Not Even Promising 50 Years Of Secrecy Can Get Congress to Cooperate

Impact

In a last ditch effort for tax reform legislation, the top two members of the Senate Finance Committee, Democratic Chairman Max Baucus and Republican Orrin Hatch, assured their fellow senators that any suggestions offered would be kept secret for 50 years. Baucus and Hatch have realized, apparently, that the only way to get anything done in Congress in its current climate of gridlock and finger pointing is to promise mum’s the word for five decades. Yes, this is an utter failure of Congress and its ability to govern, but it is also a failure of a media that exists to mediate the relationship between the government and the public, yet refuses to hold elected leaders accountable and seems content to facilitate this sort of non-governance.

The state of affairs in Congress is bleak when senators agree to do their job only if everyone else promises not to tell. An aide for the Senate Finance Committee described the secrecy measures proposed by Baucus and Hatch as "standard operating procedure for sensitive materials." Since when is legislative debate on tax reform considered sensitive material? Why are senators only willing to offer suggestions for reform if their names remain unattributed? The only explanation is that a major divide exists between what these senators truly believe and what they're willing to cop to in public. Otherwise there would be no need for 50 years of secrecy. Yet any public suggestion for tax reform is seen as a concession to the other side — a depressing reality encouraged by a media intent on presenting every issue as a contest.

Framing every story as who's winning versus who's losing rather than presenting an accurate analysis of policy and legislation creates a political environment where the players are afraid — scared into silence, in fact — to do anything that might resemble working with the other team. Ezra Klein for the Washington Post gets to the heart of the matter: "If the opposition party doesn't want to cut a deal, there won't be a deal. And if all coverage of policy is colored by that core political decision, then there'll never be real pressure on them to make a deal, either."

It's a vicious cycle. Republicans don't want any successful legislation to come out of the senate while under a Democratic majority, so they're unwilling to compromise. An unwillingness to compromise means nothing gets done, which leaves the media little to cover but the very gridlock that halts the political process, which in turn motivates Republicans to continue to abstain from governing. Republicans aren't necessarily solely to blame here, as Democrats would likely do the same if the tables were turned, but the fact of the matter is nothing is getting done and the media only seems to want to cover policy in the context of how likely it is to pass (and everything, it seems, is unlikely).

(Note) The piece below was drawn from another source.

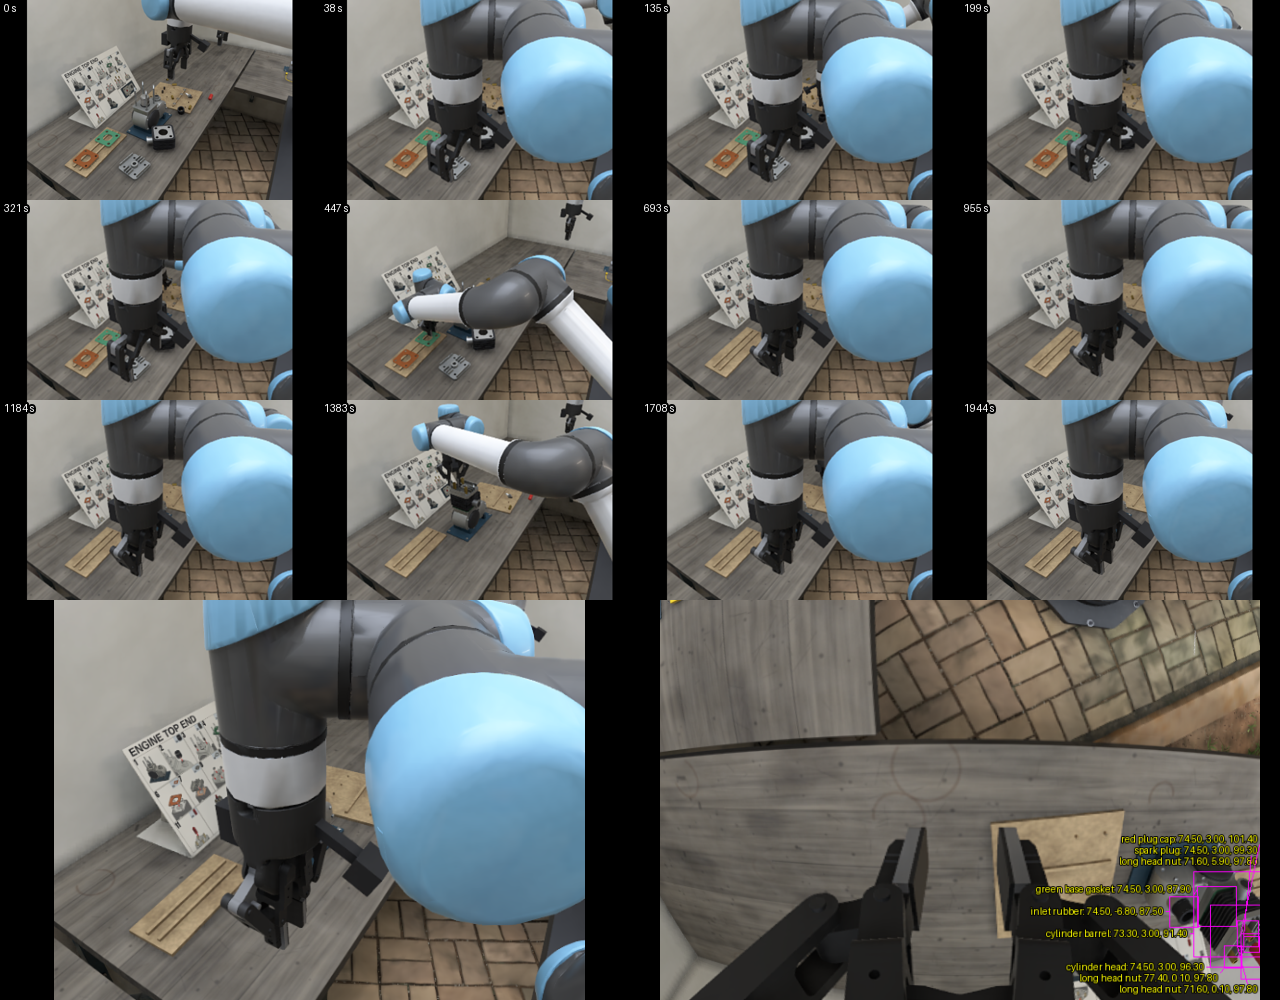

Take, for example, the new push for tax reform after President Barack Obama's recent economy-focused speeches. A headline of a story in The Washington Post tags on the line that Obama's proposals were "quickly rejected by GOP." The New York Times describes Baucus and Hatch’s plan for tax reform as a "Lonely Bipartisan Push," suggesting that anything involving a negotiation between the two parties is dead on arrival.

If the senate discussion on tax reform featured named senators making public suggestions, perhaps there would be a productive analysis of legislation for the media to cover. Instead, however, we have senators giving anonymous tips that will be put on ice for 50 years and a media presenting the issue as a non-starter, leaving the public little chance to influence the governance that is, supposedly, for them and by them. All we're left with is failed coverage of a failed government.